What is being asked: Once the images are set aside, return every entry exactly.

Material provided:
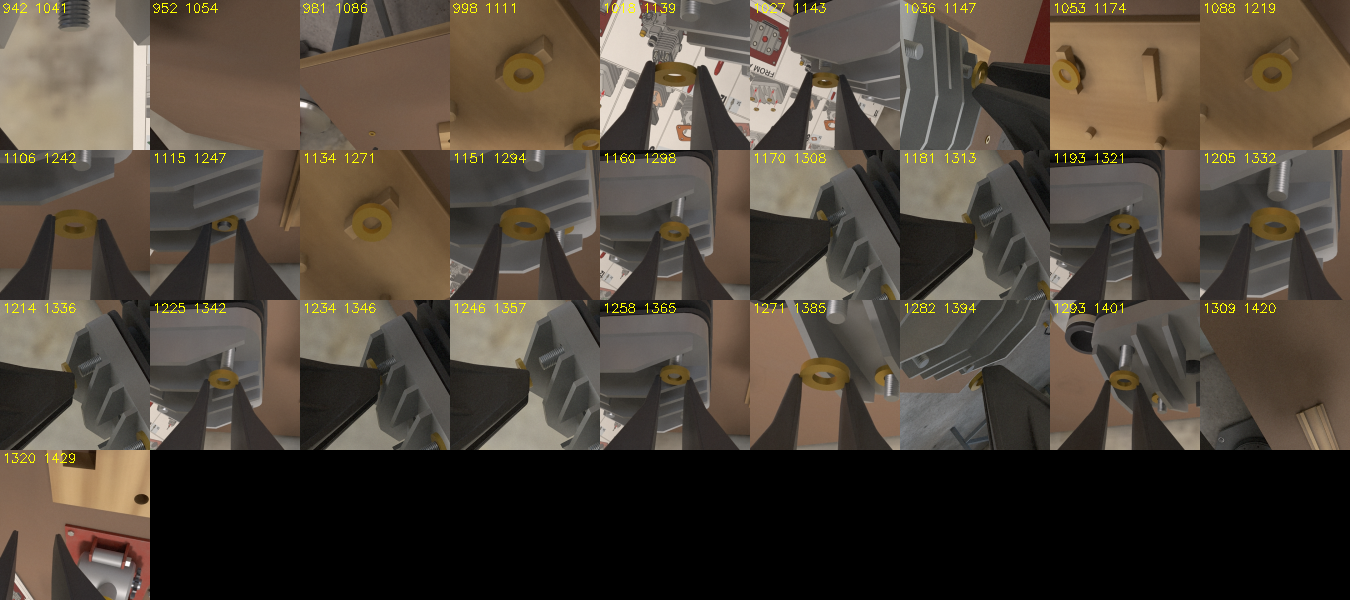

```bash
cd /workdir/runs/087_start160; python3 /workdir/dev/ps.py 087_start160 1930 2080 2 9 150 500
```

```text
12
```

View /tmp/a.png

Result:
```bash
cd /workdir/runs/087_start160; python3 /workdir/dev/ps.py 087_start160 1930 2080 2 9 150 500
```

```text
12
```

View /tmp/a.png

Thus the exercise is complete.